So, what is “real need”?

Radmacher decided that if a nuptial agreement left a former spouse in a “predicament of real need” then it would probably be unfair to hold the parties to that agreement. “Real need” was interpreted at a very low level in Radmacher and only required that a spouse was not left “destitute”.

Since Radmacher there has been relatively little guidance from the courts about the meaning of the phrase “predicament of real need” and where there has been guidance, judges have taken a range of views in this discretionary area.

One view: Fairness will not equate to near destitution…

In the 2016 case of WW v HW (Prenuptial agreement: Needs: Conduct), the couple’s pre-nup stated that neither party would have any claim to the other’s pre-marital, gifted or inherited property on divorce. Their relationship lasted 12 years and they had two children. The only joint asset was the former marital home which was worth GBP4.5 million, to which the wife had contributed 86% of the purchase price. The wife had inherited assets of circa GBP27 million.

“Radmacher requires the court to consider the pre-nup’s fairness in all the circumstances of the case at the time of the divorce.”

The judge made clear that the husband’s claim was limited to needs (on account of the pre-nup) but was concerned the husband would be left in a “predicament of real need” if the terms of the agreement were upheld.

The judge questioned whether the husband’s needs should be interpreted as “the minimum amount that is required to keep him from destitution” and whilst he judged that the presence of the pre-nup itself reduced the parameters of a needs award, this was not to the point of only saving the husband from destitution. He awarded him a housing fund of GBP1.7 million on a lifetime basis (with 45% of this sum reverting to the wife in 2027); a capitalised income fund of GBP215,000; and child maintenance payments of GBP18,000 per child, per annum.
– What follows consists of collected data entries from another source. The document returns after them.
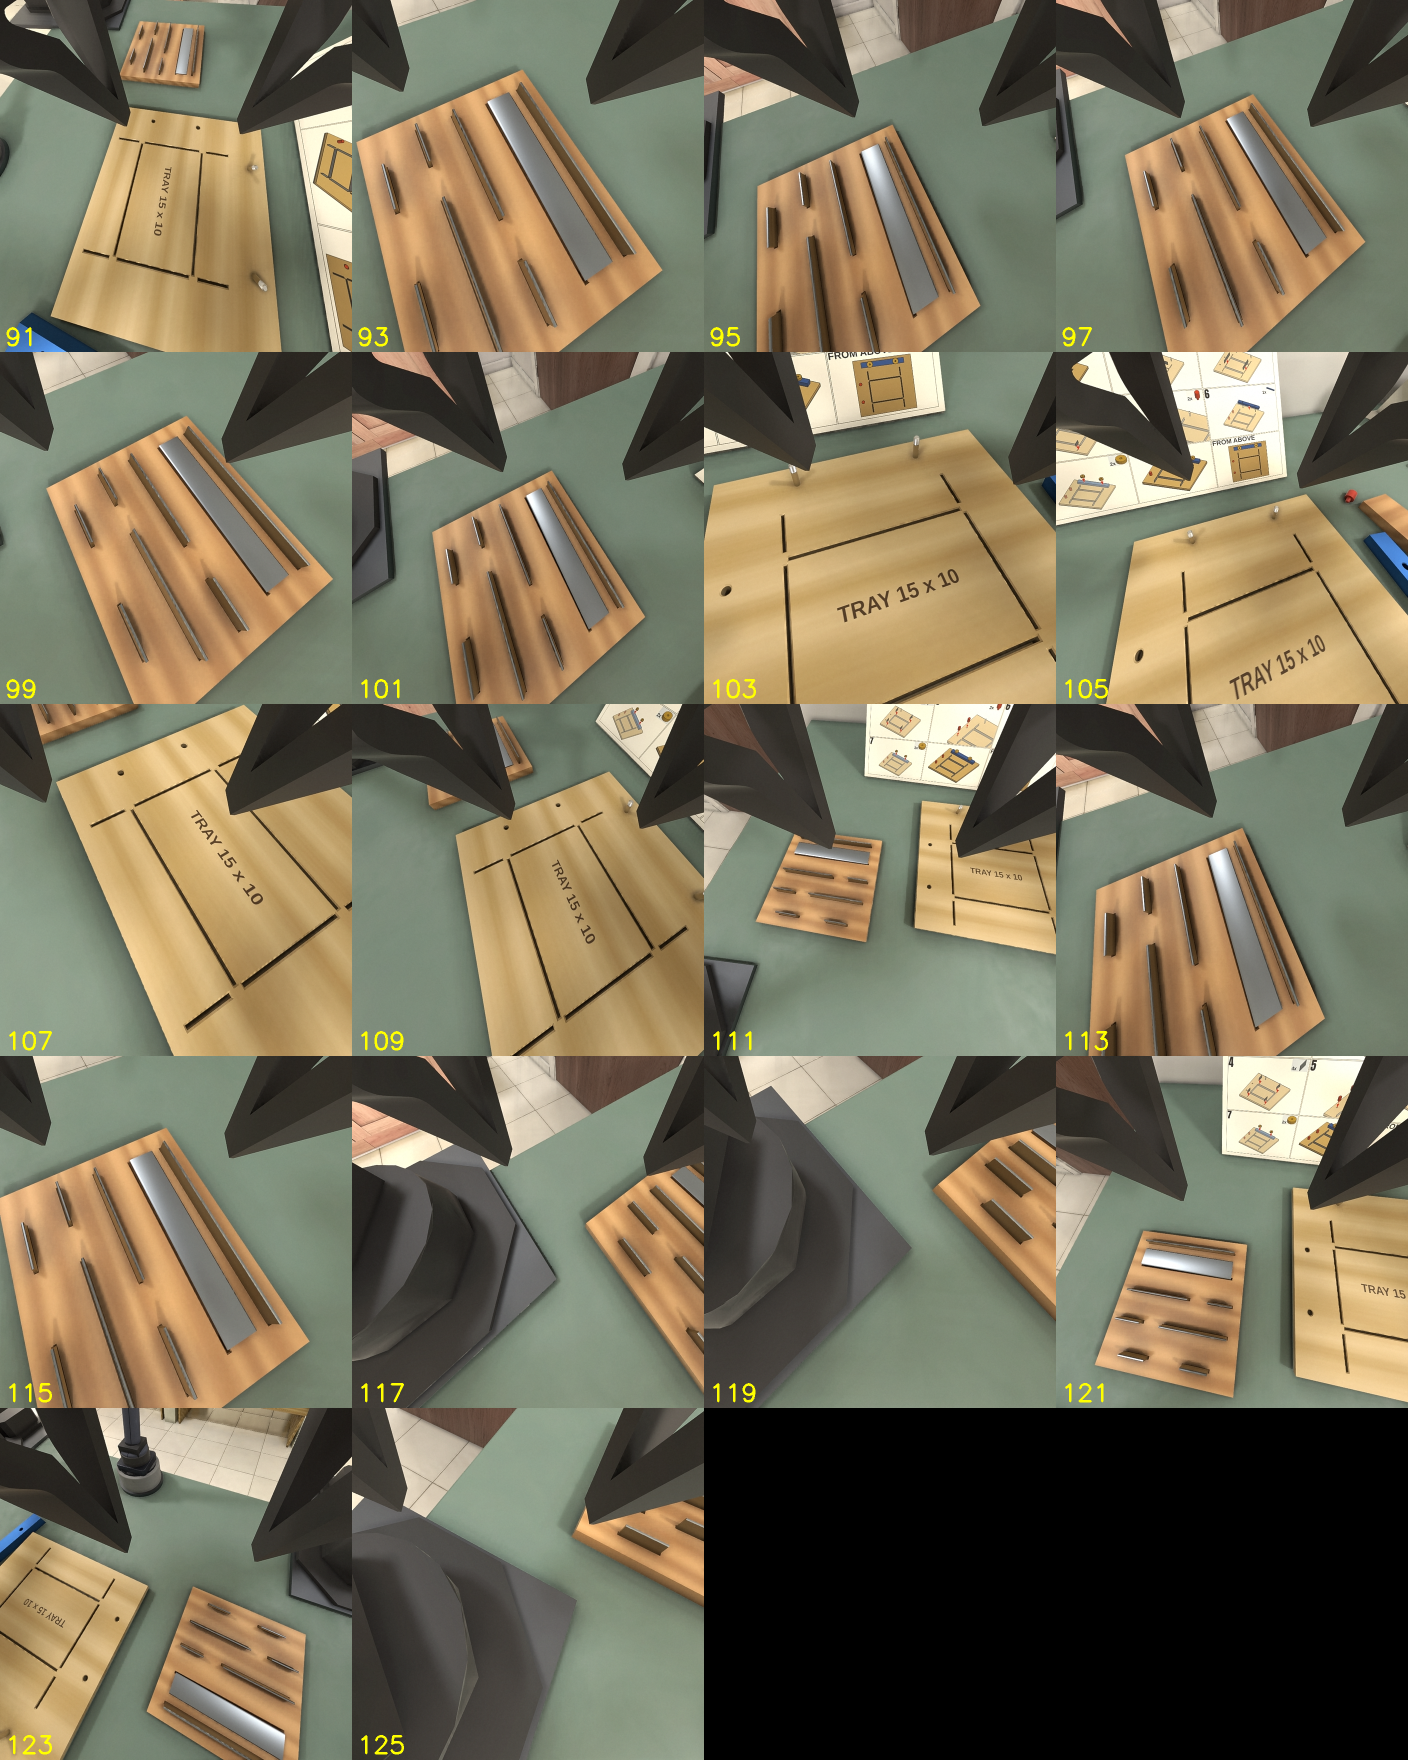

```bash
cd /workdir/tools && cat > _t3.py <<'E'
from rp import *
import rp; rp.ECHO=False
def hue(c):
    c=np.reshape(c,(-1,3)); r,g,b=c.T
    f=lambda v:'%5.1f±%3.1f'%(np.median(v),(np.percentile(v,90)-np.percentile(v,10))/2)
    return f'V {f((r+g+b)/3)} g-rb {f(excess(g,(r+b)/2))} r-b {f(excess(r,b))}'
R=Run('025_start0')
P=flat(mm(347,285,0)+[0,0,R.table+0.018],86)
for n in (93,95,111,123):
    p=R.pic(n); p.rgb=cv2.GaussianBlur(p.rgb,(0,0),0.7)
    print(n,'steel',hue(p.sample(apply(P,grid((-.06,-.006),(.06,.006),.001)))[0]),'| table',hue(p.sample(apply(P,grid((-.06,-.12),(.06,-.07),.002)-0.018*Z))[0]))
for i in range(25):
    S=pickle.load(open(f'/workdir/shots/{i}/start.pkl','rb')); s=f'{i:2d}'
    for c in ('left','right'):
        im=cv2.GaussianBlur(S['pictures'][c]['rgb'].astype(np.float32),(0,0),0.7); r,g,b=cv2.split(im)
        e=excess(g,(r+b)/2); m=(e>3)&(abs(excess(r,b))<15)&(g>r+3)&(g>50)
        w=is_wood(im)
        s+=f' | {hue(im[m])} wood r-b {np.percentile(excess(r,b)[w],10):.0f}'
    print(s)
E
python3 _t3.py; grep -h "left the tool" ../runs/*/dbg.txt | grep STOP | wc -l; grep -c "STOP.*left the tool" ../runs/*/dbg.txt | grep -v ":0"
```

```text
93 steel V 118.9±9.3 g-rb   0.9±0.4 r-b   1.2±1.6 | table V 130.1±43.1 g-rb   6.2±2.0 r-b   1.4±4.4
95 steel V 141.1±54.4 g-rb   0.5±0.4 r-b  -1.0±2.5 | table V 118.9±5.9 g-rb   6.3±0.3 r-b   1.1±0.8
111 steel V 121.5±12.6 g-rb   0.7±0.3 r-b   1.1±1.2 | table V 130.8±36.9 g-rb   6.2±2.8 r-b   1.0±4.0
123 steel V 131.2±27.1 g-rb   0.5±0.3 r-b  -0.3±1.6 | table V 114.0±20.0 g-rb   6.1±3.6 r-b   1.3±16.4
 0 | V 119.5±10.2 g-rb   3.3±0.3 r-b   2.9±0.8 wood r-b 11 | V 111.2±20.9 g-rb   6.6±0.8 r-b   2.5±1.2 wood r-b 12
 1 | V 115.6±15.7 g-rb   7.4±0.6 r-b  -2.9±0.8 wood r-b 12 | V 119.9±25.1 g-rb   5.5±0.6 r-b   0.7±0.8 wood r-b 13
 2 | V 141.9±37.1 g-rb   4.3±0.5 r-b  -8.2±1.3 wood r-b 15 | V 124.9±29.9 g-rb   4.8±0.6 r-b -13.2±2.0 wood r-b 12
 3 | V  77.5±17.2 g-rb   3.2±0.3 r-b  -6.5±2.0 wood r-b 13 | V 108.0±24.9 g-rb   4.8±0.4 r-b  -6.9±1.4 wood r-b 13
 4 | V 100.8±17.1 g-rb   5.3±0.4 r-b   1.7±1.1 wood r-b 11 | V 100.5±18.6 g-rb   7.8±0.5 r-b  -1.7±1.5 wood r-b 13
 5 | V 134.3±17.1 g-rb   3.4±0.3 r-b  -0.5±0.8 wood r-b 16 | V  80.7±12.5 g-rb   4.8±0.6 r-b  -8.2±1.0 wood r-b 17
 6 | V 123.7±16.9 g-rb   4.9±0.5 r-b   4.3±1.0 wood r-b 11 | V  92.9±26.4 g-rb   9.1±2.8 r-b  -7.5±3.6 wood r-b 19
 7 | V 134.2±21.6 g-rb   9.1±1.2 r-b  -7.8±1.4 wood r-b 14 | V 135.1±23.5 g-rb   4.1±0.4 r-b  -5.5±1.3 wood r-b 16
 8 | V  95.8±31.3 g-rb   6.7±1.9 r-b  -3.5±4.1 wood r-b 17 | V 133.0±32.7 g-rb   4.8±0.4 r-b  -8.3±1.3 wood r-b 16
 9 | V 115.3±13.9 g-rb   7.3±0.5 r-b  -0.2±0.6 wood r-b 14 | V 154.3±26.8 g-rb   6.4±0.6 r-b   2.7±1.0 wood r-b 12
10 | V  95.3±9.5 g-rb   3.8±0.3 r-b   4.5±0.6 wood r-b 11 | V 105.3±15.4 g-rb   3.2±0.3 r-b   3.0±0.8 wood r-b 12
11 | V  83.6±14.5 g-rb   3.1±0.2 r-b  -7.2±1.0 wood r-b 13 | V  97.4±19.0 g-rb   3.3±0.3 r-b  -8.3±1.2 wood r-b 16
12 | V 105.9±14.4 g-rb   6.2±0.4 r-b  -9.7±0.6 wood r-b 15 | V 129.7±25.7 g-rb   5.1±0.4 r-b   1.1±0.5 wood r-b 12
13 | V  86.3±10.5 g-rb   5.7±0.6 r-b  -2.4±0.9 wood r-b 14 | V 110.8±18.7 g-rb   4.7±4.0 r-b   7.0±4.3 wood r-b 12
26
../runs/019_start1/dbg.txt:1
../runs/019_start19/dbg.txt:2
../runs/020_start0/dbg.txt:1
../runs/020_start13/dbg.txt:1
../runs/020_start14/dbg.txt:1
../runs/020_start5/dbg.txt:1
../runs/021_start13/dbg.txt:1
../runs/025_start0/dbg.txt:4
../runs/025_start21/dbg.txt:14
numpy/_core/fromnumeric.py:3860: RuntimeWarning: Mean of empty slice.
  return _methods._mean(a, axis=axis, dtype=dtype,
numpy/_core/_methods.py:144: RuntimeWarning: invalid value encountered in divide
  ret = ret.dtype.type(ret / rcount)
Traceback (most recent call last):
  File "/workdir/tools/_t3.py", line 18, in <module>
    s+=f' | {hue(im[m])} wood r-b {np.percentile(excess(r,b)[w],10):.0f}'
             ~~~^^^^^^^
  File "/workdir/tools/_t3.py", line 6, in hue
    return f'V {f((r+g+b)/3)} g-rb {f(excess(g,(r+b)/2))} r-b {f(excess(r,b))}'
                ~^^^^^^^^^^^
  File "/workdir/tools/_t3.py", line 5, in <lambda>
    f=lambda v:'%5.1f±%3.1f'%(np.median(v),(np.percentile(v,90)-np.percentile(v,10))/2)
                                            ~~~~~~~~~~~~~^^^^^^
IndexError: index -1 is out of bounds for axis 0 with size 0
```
Normal “reasonableness” considerations are still relevant

In the 2018 case of KA and MA (Prenuptial Agreement – Needs), the wife advanced a needs-based claim for GBP6 million (the pre-nup would have resulted in an award of only GBP1.6 million). In total, the judge awarded her GBP 2.95 million.

The judge said that Radmacher requires the court to consider the pre-nup’s fairness in all the circumstances of the case at the time of the divorce, which included the wife’s contributions to the marriage, the standard of living the family enjoyed, and which the husband (and the children whilst with him) would continue to enjoy. The judge was very careful to avoid too great a discrepancy between the children’s standard of living with each parent. These are the kind of “needs” considerations that would be taken into account in a divorce in the absence of a pre-nup. The judge awarded the wife a capitalised income fund for life at a rate of GBP100,000 a year (albeit with a 25% step down when the parties’ child reached the age of 21 or completed tertiary education). It is noted that she would have ordered GBP150,000 a year had the pre-nup not existed, demonstrating the role of a pre-nup in constraining a “needs based” claim.    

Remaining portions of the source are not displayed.